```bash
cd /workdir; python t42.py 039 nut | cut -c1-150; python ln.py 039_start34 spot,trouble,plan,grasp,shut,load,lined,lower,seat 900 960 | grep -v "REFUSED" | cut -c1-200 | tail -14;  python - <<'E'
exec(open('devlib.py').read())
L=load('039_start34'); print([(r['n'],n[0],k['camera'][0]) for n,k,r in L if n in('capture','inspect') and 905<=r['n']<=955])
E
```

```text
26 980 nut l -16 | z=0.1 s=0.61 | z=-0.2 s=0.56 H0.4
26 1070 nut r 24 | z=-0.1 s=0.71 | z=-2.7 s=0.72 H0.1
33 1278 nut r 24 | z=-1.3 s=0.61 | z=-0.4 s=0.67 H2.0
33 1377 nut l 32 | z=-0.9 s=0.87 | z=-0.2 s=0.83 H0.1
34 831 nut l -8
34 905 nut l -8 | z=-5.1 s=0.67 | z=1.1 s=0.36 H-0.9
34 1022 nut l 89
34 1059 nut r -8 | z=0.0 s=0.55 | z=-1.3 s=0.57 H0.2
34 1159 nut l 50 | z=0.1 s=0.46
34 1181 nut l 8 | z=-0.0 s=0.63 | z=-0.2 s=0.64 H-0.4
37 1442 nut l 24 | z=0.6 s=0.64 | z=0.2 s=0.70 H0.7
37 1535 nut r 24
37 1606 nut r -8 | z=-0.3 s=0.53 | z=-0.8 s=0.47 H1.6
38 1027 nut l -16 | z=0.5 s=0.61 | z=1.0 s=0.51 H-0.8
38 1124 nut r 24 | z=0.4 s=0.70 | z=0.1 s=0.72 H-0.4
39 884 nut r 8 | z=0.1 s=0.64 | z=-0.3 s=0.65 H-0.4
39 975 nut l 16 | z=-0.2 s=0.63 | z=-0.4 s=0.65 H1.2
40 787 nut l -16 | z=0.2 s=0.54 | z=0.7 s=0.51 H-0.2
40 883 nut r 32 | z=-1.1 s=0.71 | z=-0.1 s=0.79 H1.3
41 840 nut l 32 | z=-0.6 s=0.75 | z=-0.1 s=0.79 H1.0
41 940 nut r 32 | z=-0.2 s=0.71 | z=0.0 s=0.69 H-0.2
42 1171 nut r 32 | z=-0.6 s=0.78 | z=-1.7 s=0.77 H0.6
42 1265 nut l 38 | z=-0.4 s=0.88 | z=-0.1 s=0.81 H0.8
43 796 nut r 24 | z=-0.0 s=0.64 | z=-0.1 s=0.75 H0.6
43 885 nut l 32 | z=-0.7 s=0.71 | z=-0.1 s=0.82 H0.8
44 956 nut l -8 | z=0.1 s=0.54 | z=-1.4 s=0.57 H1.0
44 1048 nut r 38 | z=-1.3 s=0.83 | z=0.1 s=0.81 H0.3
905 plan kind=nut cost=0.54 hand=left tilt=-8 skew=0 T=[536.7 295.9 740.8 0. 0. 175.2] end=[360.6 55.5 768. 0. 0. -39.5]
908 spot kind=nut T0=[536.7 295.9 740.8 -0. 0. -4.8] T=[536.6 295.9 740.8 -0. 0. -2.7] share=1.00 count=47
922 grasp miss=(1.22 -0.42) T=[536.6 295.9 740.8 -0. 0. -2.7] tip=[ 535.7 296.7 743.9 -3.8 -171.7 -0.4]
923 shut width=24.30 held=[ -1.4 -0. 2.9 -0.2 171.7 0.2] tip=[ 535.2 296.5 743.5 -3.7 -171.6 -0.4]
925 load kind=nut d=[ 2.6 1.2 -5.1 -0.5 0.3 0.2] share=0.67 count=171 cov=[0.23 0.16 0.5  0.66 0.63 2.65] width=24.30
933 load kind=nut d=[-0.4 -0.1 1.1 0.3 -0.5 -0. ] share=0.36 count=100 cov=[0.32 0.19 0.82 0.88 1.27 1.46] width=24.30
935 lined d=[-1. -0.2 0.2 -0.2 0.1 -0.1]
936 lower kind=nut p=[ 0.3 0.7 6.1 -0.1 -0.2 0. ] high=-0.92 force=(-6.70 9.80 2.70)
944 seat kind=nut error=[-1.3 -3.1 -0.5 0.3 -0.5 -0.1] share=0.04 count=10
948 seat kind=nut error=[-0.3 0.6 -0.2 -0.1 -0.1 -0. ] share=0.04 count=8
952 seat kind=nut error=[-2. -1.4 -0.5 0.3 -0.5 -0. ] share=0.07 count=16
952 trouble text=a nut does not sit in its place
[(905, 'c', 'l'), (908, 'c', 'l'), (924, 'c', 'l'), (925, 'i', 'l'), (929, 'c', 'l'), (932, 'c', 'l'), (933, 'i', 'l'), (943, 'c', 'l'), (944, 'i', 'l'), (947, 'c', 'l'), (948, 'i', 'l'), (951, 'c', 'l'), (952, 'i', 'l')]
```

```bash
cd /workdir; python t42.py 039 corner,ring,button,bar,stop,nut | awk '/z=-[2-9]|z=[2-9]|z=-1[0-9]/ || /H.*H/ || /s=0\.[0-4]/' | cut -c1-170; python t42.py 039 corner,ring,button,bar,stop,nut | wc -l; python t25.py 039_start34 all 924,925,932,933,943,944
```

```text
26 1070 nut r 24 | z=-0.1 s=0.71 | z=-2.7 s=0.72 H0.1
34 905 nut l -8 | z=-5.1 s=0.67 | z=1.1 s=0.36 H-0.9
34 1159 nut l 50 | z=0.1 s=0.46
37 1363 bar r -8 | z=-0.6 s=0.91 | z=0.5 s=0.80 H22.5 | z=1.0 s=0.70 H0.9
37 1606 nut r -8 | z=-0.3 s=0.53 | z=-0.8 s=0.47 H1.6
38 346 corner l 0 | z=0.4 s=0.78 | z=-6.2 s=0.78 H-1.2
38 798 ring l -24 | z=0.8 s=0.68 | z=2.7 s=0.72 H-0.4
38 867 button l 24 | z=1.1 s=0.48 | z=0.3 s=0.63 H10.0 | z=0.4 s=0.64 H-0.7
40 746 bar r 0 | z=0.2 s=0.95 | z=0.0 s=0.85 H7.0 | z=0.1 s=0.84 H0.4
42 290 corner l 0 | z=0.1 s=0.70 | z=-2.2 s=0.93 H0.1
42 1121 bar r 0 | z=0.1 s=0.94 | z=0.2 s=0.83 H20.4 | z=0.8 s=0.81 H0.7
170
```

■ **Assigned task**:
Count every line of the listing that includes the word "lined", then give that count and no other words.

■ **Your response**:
2